I'm sorry about your daughter.
I'm the mother of an 8 year old boy who was hospitalized with AE about 2.5 years ago. We also received surprisingly little support after leaving the hospital--it seems, in general, once the active inflammation is under control, patients and their families are left to deal with the fall-out of encephalitis (namely, acquired brain injury) on their own. Rehab was uncharted territory. I learned a great deal from taking part in monthly Zoom calls for parents of children with encephalitis, put on by Encephalitis International (they are actually based in the U.K.), but mostly we learned through trial and error, over time. Some things I know now I wish I knew at the beginning of our journey:
1.) As others have said, the recovery process is often extremely slow.
Our first 6 months out of hospital were pretty awful, to be honest. In fact, the entire first year was pretty rough. For the first 6 months or so, my son alternated between zombie-like behavior and violent fits of rage that we could only manage with Ativan. However, it got dramatically better, albeit very slowly. (Today he is off all meds!) This seems to be the pattern for most. Do not be downhearted if your daughter takes months (or even years) to regain what you consider to be very basic life-skills. My son was out of kindergarten for a solid year before he was well enough to return, and when he did return, he could only handle a few hours at school without becoming mentally exhausted. We eased him in: a few hours to half-days, to full-days.

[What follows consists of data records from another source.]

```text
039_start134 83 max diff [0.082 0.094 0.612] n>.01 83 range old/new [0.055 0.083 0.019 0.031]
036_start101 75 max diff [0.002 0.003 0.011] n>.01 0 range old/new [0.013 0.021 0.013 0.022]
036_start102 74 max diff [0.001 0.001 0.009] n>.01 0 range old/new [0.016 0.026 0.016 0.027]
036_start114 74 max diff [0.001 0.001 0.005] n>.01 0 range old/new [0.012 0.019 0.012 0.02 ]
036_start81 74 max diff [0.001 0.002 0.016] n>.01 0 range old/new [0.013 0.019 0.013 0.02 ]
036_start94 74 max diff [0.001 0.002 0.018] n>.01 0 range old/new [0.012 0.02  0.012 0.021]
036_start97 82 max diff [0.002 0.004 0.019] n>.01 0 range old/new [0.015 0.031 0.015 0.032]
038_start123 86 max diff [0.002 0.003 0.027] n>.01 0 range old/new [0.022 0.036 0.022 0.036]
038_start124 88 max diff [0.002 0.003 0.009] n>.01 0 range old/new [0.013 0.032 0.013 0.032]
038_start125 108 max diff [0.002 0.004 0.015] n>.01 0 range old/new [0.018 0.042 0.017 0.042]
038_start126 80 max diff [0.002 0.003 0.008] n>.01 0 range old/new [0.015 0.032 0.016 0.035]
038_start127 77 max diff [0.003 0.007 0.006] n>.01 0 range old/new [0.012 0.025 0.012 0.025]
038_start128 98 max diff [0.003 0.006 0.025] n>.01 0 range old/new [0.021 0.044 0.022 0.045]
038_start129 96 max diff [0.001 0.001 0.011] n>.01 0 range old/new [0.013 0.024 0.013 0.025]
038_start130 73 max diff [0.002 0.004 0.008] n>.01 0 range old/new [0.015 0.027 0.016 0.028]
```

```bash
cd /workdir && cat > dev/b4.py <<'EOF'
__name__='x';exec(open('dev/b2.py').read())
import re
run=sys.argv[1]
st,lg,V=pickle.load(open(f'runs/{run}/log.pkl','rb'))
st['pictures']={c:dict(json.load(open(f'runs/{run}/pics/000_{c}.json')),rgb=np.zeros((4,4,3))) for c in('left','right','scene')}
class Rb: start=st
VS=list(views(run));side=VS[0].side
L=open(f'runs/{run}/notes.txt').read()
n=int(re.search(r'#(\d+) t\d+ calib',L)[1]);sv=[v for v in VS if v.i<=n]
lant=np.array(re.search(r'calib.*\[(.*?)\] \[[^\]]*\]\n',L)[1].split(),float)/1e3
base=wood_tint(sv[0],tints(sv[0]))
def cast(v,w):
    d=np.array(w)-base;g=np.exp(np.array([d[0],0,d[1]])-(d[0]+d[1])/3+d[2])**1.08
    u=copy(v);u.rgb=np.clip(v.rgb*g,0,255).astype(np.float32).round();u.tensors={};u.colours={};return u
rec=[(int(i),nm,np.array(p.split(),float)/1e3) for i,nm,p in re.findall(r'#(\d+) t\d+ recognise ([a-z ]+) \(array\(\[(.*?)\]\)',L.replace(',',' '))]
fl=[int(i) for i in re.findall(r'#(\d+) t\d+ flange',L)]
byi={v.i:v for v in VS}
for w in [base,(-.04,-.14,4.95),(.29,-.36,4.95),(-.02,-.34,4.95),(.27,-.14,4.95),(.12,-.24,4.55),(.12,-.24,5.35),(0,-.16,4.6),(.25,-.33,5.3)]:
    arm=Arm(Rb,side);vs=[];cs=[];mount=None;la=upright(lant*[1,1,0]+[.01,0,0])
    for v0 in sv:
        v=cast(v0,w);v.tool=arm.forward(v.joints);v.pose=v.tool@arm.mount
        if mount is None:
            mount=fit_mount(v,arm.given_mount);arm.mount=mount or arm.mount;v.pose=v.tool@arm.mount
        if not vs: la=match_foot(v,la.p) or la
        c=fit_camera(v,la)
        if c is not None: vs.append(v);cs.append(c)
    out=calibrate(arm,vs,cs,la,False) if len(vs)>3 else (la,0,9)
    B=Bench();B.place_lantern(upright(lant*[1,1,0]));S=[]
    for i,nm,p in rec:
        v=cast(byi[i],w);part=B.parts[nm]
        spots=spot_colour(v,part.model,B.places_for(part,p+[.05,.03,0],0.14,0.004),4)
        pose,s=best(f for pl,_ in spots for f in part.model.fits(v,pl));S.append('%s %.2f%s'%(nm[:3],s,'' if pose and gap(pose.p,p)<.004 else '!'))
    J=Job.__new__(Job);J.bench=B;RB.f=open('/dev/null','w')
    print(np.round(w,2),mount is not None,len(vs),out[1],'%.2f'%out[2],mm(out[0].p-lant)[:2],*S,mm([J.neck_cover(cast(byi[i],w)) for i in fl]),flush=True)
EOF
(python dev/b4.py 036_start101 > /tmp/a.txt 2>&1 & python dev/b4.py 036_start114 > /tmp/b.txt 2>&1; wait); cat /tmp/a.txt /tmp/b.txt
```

2.) There will be good and bad days in terms of recovery progress.
Sometimes it will be one step forward and two steps back. You may feel hopeless at times. Look for an overall upward trend, measured in months, not days.
3.) Pushing too hard in the early months can be pointless, even counterproductive.
I strongly regret putting my son in speech therapy a month out of the hospital. He learned nothing. At that stage he was still too overwhelmed just making the car-trip to the SLP, and by all the unfamiliar sights and sounds of the clinic.
4.) Sometimes there's not much you can specifically do, other than letting Time, Kindness, and Repetition re-establish neural pathways.
I am not a patient person. I like taking concrete action to solve problems. That approach did not help when it came to my son's AE recovery. What he needed most from me was patience and kindness. I had to learn to wait.
5.) You may not be out in public very much for the first year.
This may be different for an older child. (Or not?) Even something as simple as going out for ice cream was hard for us in the first half-year to a year. He just couldn't handle it and would act out accordingly.
Wishing your daughter all the best in her recovery.
Hi Harper1 This is really helpful, thank you so much. Like you, I like to get things sorted quickly but I'm guessing the common theme from all the helpful responses is patience!